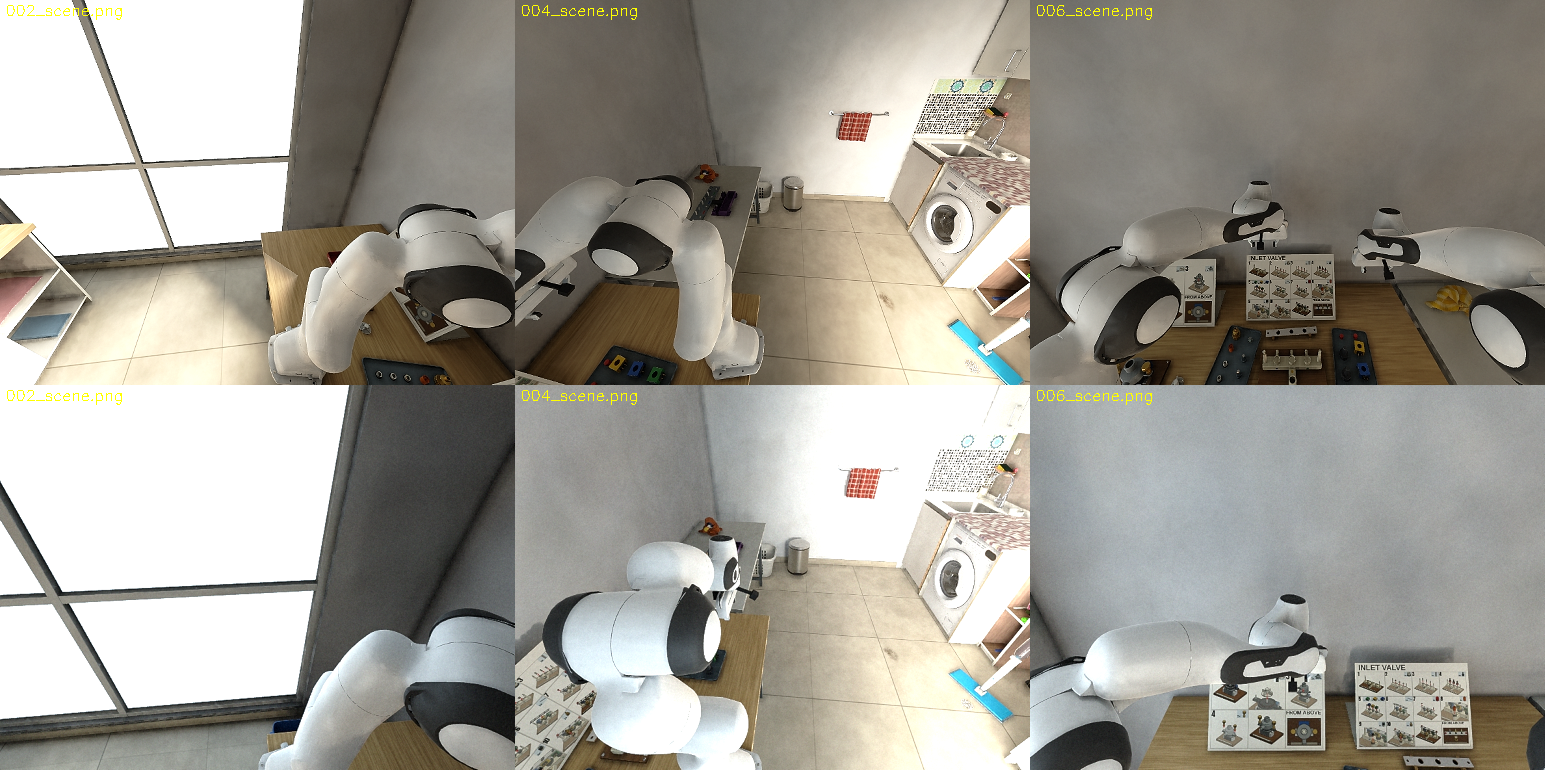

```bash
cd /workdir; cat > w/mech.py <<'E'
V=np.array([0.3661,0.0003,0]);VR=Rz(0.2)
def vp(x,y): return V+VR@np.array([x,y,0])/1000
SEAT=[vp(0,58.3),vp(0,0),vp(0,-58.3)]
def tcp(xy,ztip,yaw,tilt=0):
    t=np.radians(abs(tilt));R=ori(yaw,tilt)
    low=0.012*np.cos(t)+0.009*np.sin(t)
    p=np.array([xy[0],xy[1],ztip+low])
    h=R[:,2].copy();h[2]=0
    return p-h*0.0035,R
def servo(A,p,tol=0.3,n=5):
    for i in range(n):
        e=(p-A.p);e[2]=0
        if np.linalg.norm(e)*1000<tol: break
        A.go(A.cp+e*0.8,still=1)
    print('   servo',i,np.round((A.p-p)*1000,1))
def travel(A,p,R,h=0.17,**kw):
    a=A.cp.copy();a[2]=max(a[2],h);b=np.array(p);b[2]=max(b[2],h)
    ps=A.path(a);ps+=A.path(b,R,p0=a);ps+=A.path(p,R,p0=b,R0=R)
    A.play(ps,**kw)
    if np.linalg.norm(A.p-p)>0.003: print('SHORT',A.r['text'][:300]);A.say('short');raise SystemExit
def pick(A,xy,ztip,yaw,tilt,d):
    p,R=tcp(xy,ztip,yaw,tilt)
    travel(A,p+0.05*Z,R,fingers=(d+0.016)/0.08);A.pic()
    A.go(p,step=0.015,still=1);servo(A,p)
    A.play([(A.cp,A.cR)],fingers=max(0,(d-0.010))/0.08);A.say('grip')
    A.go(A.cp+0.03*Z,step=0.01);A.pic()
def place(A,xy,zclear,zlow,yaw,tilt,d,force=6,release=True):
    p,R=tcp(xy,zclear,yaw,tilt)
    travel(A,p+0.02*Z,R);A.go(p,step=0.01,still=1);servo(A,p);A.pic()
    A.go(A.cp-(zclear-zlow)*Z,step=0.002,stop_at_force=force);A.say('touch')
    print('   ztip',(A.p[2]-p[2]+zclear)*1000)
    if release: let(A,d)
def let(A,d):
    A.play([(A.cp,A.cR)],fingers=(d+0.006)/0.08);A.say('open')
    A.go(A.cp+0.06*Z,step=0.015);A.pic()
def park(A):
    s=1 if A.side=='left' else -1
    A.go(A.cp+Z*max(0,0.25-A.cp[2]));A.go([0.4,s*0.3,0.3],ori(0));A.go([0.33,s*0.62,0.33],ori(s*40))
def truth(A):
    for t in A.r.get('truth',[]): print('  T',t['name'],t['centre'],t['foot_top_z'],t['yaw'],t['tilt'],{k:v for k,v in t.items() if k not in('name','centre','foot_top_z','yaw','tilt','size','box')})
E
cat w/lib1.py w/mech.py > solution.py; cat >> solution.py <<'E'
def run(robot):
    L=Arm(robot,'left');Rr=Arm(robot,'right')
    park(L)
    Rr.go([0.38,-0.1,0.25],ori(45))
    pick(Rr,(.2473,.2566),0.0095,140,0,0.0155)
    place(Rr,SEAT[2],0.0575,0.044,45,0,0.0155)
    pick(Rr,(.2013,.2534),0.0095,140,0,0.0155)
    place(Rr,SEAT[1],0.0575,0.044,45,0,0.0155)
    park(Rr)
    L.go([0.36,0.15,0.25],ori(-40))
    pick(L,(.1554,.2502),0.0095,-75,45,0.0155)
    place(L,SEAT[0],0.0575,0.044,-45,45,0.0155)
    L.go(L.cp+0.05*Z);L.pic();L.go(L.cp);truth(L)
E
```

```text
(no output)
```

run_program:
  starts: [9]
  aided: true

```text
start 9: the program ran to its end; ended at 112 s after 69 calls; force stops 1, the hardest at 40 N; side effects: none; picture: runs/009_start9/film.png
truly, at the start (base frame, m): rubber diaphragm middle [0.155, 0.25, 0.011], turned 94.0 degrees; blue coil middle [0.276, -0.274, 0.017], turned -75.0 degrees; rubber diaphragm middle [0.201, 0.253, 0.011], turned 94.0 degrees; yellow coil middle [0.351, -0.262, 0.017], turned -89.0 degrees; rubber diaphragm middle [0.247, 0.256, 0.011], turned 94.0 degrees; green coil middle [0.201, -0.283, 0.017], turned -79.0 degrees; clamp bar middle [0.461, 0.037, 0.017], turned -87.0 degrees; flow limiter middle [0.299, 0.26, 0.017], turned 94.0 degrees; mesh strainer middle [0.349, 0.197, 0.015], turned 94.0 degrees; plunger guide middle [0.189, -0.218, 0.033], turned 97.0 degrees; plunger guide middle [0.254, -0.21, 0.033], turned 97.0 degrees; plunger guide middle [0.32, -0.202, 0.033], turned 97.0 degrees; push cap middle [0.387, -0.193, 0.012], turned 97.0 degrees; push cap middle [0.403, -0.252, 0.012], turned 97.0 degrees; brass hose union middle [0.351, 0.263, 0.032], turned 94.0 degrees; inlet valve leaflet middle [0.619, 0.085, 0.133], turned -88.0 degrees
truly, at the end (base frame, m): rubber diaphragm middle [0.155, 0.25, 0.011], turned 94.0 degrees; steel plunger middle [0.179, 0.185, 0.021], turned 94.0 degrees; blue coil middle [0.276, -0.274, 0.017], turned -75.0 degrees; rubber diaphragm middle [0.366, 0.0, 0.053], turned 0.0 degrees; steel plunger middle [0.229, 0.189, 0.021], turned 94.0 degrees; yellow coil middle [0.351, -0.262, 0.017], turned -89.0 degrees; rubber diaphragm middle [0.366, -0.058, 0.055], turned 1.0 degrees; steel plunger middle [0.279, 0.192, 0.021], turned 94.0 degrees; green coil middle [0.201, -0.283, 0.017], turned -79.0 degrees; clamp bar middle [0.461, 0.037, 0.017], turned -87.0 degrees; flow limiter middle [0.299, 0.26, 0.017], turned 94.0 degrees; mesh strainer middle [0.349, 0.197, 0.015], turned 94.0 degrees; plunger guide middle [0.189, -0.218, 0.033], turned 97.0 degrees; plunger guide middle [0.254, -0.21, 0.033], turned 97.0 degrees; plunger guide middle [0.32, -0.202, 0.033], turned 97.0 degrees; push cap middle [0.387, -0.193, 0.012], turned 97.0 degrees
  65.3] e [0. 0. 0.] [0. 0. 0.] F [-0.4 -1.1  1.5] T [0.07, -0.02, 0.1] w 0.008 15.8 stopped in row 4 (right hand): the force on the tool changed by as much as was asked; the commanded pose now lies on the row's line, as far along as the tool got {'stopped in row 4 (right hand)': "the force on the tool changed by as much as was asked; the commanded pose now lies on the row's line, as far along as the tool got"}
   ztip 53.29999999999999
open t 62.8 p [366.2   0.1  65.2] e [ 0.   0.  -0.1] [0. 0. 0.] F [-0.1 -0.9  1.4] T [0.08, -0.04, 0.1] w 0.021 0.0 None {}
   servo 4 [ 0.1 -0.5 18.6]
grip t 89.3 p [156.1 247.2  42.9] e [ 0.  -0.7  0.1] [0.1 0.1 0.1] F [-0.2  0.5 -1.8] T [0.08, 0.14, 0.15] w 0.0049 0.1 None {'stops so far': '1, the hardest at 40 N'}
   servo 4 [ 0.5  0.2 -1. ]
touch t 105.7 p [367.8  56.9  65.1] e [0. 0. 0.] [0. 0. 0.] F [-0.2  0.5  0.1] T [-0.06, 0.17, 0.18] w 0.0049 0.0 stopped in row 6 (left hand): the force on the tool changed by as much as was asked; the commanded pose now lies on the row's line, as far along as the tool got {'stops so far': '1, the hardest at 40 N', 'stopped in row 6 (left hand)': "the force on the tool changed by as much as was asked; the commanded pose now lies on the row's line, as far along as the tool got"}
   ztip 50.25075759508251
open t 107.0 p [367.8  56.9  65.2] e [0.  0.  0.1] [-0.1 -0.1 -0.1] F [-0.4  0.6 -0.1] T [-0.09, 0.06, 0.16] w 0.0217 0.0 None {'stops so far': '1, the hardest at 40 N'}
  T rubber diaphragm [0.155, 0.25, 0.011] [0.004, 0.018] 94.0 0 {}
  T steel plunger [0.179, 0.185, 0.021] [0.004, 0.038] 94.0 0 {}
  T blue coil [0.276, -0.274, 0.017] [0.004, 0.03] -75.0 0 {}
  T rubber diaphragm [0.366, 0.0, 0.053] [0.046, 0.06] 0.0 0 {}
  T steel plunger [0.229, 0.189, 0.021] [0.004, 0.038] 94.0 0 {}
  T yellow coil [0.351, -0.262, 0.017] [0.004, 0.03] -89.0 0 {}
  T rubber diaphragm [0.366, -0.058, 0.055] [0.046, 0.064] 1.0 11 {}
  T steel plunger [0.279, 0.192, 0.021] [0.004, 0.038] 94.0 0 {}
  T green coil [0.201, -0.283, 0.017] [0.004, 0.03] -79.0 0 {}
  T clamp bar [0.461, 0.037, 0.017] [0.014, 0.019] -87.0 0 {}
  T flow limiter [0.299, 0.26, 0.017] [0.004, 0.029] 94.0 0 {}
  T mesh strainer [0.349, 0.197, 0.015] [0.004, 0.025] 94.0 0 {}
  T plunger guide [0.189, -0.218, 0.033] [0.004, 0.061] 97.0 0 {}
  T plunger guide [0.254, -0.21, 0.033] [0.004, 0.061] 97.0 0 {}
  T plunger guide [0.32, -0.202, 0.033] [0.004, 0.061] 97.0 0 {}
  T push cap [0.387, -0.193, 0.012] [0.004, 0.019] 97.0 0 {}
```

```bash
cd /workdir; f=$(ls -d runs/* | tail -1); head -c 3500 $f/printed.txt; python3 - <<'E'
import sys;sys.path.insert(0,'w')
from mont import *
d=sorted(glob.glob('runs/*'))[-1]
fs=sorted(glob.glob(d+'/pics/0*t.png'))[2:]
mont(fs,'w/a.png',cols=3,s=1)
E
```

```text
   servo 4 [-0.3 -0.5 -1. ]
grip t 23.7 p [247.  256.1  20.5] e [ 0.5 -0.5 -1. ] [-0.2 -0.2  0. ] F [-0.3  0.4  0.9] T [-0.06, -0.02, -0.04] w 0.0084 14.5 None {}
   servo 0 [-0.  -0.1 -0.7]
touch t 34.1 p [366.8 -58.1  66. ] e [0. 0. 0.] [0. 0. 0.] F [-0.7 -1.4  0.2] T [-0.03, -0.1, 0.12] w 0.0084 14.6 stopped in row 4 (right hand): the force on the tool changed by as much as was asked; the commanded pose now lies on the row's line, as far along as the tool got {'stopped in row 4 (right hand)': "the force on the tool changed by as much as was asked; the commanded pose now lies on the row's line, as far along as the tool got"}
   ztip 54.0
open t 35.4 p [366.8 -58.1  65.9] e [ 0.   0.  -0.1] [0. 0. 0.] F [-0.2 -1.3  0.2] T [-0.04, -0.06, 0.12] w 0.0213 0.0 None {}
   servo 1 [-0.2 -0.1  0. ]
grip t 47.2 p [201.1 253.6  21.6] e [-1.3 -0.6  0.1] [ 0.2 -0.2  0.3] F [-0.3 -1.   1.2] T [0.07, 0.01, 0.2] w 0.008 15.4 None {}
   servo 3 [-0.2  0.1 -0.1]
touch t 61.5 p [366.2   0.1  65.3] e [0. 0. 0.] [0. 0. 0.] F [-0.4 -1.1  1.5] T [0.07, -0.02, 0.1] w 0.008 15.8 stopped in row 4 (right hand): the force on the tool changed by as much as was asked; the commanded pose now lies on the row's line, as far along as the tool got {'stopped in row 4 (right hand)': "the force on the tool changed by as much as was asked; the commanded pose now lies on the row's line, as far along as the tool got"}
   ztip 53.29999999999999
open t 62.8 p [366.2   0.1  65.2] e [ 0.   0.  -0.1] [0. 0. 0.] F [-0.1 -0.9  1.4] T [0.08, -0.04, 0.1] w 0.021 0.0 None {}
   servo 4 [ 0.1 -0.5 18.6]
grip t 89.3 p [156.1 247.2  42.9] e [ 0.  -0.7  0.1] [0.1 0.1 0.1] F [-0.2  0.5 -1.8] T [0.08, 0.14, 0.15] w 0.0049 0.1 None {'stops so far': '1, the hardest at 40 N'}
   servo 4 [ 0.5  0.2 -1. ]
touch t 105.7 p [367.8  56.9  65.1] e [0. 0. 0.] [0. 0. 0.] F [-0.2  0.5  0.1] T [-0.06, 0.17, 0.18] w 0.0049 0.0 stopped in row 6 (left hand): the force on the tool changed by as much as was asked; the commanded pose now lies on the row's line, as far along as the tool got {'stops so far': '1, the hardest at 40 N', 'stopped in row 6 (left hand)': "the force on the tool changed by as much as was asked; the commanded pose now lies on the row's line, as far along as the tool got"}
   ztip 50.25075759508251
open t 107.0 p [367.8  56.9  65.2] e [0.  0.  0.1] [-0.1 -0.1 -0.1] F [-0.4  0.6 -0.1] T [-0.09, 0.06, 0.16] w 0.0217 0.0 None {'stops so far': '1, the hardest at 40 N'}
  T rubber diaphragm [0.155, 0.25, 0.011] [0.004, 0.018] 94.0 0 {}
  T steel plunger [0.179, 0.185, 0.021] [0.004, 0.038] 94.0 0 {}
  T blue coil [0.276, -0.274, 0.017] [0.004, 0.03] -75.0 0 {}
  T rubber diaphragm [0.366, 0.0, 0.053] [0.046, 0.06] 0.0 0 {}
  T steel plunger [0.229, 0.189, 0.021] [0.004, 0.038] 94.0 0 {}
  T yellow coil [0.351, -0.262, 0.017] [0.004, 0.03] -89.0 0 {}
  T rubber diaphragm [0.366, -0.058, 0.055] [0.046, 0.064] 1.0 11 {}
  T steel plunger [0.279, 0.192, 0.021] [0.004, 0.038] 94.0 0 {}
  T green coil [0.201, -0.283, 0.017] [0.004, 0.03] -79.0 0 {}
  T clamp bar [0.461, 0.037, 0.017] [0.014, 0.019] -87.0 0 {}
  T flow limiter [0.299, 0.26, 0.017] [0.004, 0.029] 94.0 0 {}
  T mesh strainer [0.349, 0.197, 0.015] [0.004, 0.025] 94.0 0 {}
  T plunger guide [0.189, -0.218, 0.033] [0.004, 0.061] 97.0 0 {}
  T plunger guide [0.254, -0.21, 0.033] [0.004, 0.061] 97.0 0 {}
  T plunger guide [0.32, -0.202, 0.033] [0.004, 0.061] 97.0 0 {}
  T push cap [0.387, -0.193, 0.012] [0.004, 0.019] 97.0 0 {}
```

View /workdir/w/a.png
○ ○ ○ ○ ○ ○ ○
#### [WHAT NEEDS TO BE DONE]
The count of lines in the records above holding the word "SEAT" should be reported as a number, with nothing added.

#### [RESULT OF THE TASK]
4